Outra história que eu adoraria ter visto em ainda mais detalhes é a história de Melissa DeTora, veterana de Pro Tours e uma das poucas mulheres convidadas para estes torneios, a primeiríssima mulher na história a se tornar Top 8 no campeonato. “Quero ser uma inspiração para que mulheres joguem. E não apenas joguem, mas que sejam tão boas que sejam campeãs”, diz ela, com um jeito tímido, mas decidido.

Ela conta que recebe muitas mensagens de outras meninas, dizendo que disputam num jogo que é notadamente muito mais masculino mas que, mesmo assim, provaram seu valor em seguir em frente em meio às piadinhas idiotas. “Tem pais que me mandam mensagens dizendo que sou um ídolo para as filhas deles”. O quão foda é isso? Se Magic é um jogo cujo segredo é mais do que competir com o jogador do outro lado da mesa, mas sim competir consigo mesmos, me responda aí: quantos adversários a mais tem uma garota mesmo? Pois é.

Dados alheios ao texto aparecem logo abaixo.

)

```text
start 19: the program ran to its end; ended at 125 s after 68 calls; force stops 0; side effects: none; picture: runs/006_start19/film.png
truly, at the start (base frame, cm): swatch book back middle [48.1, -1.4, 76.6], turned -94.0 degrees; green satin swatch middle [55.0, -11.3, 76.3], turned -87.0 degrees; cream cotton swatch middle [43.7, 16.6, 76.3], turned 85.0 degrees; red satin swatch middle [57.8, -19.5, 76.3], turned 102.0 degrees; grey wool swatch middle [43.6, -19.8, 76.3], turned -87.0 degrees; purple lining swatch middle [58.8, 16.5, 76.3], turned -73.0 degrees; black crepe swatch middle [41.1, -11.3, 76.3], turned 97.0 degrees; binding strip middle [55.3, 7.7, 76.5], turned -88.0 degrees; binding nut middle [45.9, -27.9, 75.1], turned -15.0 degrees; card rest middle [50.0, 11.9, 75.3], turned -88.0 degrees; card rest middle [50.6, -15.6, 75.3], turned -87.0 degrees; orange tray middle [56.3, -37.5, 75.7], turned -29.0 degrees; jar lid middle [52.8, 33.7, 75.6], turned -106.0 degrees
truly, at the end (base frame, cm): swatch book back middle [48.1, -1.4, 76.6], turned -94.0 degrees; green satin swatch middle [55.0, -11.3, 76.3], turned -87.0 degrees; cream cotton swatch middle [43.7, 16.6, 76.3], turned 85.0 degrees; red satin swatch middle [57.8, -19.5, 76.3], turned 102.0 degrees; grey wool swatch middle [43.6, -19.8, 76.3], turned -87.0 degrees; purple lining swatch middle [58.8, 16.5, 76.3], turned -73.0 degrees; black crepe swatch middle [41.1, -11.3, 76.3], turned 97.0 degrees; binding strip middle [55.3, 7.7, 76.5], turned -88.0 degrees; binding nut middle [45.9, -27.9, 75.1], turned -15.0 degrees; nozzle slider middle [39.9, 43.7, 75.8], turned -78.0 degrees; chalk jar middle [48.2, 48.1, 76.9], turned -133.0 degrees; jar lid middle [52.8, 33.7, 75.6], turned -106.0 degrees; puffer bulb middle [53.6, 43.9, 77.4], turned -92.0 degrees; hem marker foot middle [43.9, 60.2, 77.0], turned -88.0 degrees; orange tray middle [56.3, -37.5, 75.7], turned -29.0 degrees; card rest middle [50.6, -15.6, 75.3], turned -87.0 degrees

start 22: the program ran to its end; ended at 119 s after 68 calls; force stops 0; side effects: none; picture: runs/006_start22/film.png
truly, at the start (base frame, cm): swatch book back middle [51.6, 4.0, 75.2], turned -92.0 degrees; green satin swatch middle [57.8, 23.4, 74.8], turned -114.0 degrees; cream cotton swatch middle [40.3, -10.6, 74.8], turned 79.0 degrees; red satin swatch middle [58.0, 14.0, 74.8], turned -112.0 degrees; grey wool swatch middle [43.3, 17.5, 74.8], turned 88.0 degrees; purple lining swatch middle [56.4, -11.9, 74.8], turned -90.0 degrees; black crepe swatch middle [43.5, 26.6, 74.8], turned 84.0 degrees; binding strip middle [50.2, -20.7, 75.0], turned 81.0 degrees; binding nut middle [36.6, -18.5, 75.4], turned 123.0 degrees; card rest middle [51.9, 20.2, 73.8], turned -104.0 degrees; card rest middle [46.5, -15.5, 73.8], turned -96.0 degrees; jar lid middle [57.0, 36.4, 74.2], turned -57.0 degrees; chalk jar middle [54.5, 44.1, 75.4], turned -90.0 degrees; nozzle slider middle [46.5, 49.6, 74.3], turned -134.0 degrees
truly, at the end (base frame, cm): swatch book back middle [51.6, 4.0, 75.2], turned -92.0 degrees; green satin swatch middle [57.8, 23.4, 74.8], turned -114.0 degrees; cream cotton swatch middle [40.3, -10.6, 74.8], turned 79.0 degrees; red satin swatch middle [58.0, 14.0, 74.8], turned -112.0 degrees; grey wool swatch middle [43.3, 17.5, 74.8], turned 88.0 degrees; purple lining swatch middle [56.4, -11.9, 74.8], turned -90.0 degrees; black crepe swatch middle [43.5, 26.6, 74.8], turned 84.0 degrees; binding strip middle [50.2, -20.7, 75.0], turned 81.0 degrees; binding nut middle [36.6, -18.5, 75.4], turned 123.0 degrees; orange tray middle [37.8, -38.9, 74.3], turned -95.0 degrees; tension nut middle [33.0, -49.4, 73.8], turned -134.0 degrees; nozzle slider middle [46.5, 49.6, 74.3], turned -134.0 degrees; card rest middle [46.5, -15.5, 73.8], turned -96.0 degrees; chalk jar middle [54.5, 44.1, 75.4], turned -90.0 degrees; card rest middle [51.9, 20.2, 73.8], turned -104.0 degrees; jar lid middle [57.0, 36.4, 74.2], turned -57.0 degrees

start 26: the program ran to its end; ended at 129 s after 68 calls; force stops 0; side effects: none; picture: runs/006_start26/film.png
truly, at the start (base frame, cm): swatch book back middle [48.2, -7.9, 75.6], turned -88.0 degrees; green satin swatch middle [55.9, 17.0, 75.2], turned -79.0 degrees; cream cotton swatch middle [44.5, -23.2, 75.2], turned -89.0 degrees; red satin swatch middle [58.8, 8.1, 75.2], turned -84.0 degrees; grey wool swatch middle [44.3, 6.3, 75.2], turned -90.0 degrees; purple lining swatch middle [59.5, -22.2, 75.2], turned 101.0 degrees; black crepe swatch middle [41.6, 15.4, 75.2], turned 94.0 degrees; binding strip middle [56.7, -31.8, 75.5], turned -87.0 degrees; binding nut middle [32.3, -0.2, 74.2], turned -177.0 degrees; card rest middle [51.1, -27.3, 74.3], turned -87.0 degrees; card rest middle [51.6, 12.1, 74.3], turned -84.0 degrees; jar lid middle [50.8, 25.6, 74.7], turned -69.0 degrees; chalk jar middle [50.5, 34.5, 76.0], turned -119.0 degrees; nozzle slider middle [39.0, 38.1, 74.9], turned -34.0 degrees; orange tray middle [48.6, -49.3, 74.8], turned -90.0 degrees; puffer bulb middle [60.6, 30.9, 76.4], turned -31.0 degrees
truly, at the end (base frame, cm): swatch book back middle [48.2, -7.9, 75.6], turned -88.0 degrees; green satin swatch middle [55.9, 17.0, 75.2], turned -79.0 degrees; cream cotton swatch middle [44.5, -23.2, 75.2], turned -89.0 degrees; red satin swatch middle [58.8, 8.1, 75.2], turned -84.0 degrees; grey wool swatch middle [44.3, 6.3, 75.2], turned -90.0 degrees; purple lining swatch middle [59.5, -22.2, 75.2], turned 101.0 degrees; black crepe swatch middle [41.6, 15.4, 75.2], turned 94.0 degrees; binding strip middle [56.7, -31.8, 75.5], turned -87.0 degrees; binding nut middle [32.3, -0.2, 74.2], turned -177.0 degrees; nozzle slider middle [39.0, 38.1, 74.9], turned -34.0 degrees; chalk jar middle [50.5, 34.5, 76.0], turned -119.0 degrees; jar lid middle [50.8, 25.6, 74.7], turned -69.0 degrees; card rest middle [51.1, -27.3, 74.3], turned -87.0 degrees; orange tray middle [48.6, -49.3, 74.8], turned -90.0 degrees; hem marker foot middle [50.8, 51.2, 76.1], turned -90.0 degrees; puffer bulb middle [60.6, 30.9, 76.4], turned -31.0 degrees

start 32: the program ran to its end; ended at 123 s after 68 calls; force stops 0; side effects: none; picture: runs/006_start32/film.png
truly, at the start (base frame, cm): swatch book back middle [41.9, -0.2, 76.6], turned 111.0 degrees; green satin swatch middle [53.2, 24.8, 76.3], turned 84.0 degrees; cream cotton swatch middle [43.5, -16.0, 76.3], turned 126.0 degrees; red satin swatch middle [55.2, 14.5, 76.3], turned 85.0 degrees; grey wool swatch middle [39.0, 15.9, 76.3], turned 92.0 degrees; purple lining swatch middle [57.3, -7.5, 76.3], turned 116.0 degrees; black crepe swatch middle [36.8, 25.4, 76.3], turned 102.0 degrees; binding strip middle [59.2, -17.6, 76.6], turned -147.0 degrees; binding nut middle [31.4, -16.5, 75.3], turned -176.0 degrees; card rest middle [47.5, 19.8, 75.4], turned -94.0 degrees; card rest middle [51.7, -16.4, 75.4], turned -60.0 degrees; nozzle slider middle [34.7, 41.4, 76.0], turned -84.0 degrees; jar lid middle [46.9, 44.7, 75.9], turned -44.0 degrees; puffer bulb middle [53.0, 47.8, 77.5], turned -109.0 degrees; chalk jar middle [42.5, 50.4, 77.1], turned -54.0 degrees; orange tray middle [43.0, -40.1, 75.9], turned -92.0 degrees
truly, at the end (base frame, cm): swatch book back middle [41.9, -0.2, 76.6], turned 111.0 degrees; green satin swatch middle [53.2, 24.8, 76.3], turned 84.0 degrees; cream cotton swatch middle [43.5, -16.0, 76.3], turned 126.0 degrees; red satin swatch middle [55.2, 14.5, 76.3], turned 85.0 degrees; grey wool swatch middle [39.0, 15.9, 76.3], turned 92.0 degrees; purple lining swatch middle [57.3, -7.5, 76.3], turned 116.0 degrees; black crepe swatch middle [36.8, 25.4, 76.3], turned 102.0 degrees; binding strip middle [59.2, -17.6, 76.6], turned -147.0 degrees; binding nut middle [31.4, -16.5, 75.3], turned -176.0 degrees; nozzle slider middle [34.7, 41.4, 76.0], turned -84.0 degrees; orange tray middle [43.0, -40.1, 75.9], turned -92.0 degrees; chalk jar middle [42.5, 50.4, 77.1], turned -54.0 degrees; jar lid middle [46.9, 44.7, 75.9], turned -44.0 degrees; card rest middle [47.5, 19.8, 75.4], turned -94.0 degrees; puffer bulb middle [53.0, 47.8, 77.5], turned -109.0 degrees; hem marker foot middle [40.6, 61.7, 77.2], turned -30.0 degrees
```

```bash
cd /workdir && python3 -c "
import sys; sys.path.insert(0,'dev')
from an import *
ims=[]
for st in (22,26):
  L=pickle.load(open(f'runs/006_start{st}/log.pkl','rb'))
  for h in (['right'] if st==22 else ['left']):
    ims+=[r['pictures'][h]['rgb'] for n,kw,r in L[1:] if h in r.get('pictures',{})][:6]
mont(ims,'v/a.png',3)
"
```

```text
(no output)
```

“Eu sabia que um projeto como este ajudaria a contar estas histórias de um jeito mais poderoso e envolvente do que a gente conseguiria na cobertura ao vivo das partidas que fazemos em vídeo regularmante”, diz Greg Collins, produtor executivo do filme. “Nate e Shawn toparam um projeto deste tamanho e fico empolgado em compartilhar estas histórias com o mundo”.